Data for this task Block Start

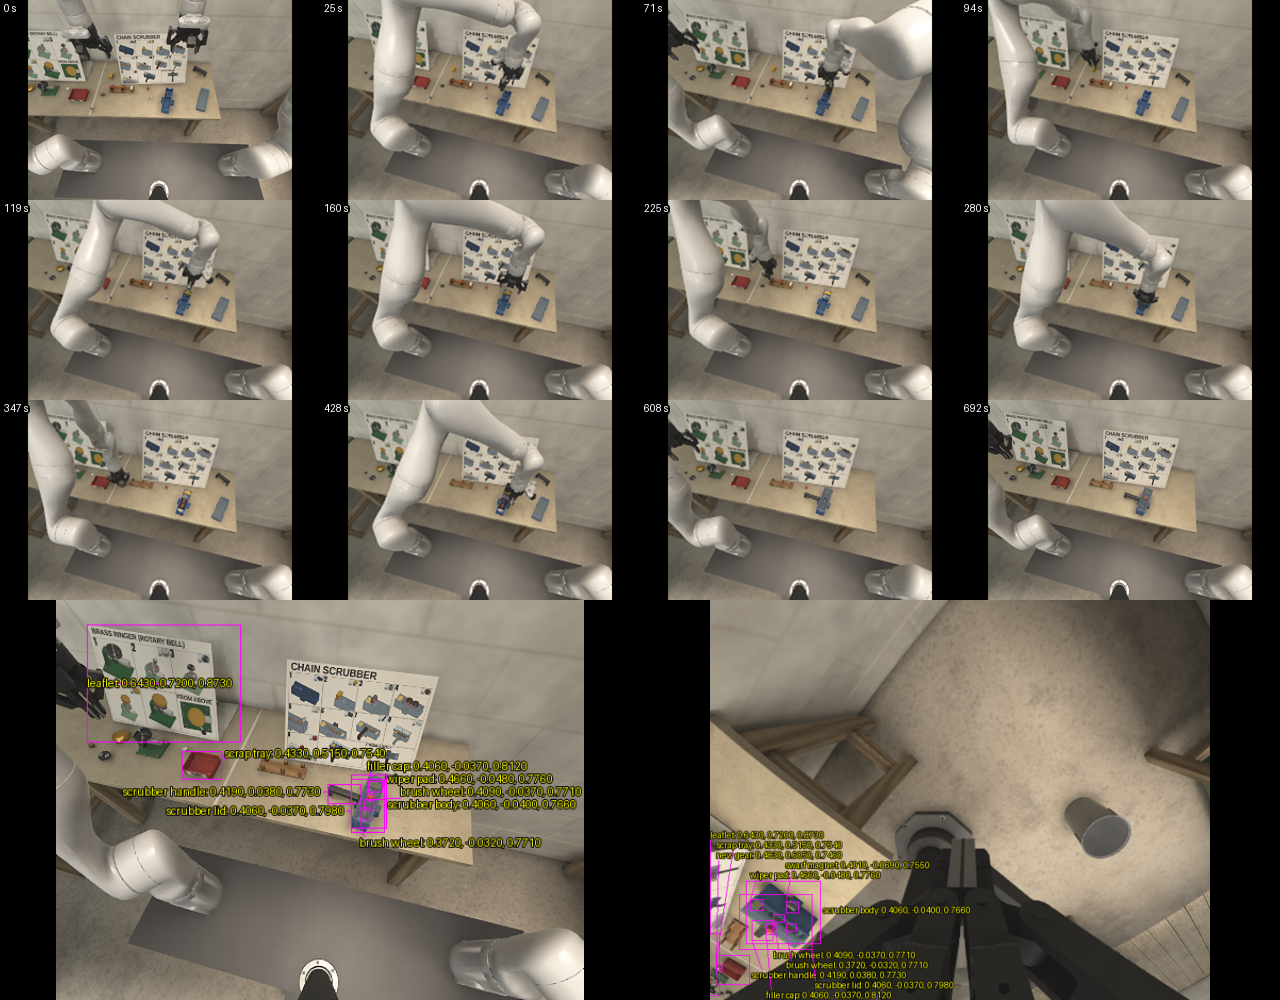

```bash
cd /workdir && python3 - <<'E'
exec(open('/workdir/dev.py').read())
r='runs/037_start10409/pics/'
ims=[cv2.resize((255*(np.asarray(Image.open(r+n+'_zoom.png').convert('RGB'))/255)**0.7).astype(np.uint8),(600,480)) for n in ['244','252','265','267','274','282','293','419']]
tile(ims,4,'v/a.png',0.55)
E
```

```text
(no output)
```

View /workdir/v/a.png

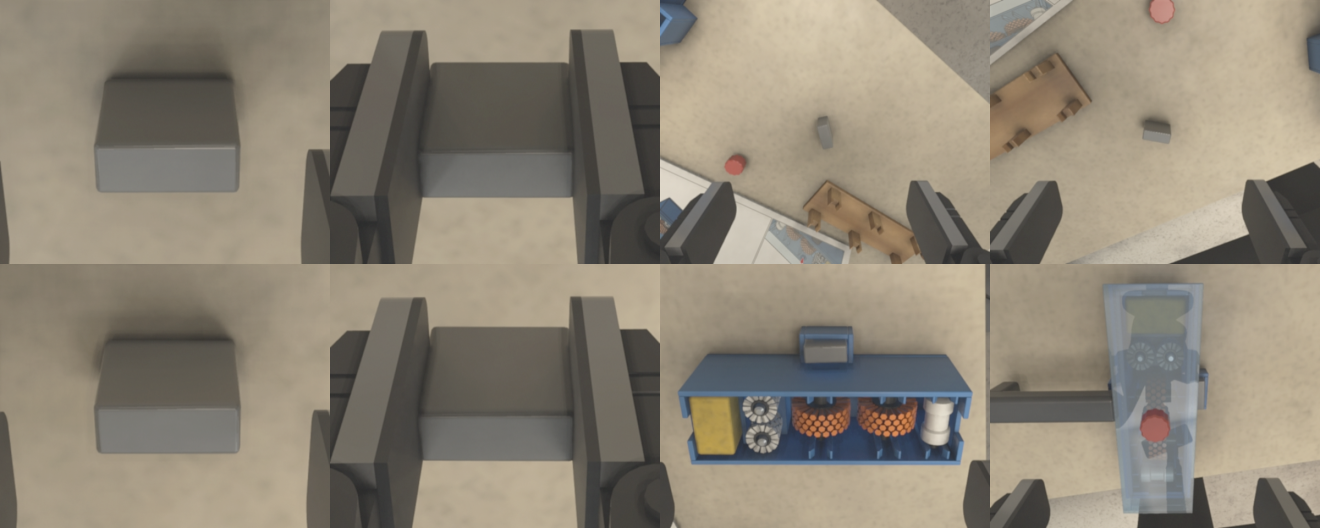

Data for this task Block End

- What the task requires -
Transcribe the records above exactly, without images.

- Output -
```bash
cd /workdir && python3 - <<'E'
exec(open('/workdir/dev.py').read())
r='runs/037_start10409/pics/'
ims=[cv2.resize((255*(np.asarray(Image.open(r+n+'_zoom.png').convert('RGB'))/255)**0.7).astype(np.uint8),(600,480)) for n in ['244','252','265','267','274','282','293','419']]
tile(ims,4,'v/a.png',0.55)
E
```

```text
(no output)
```

View /workdir/v/a.png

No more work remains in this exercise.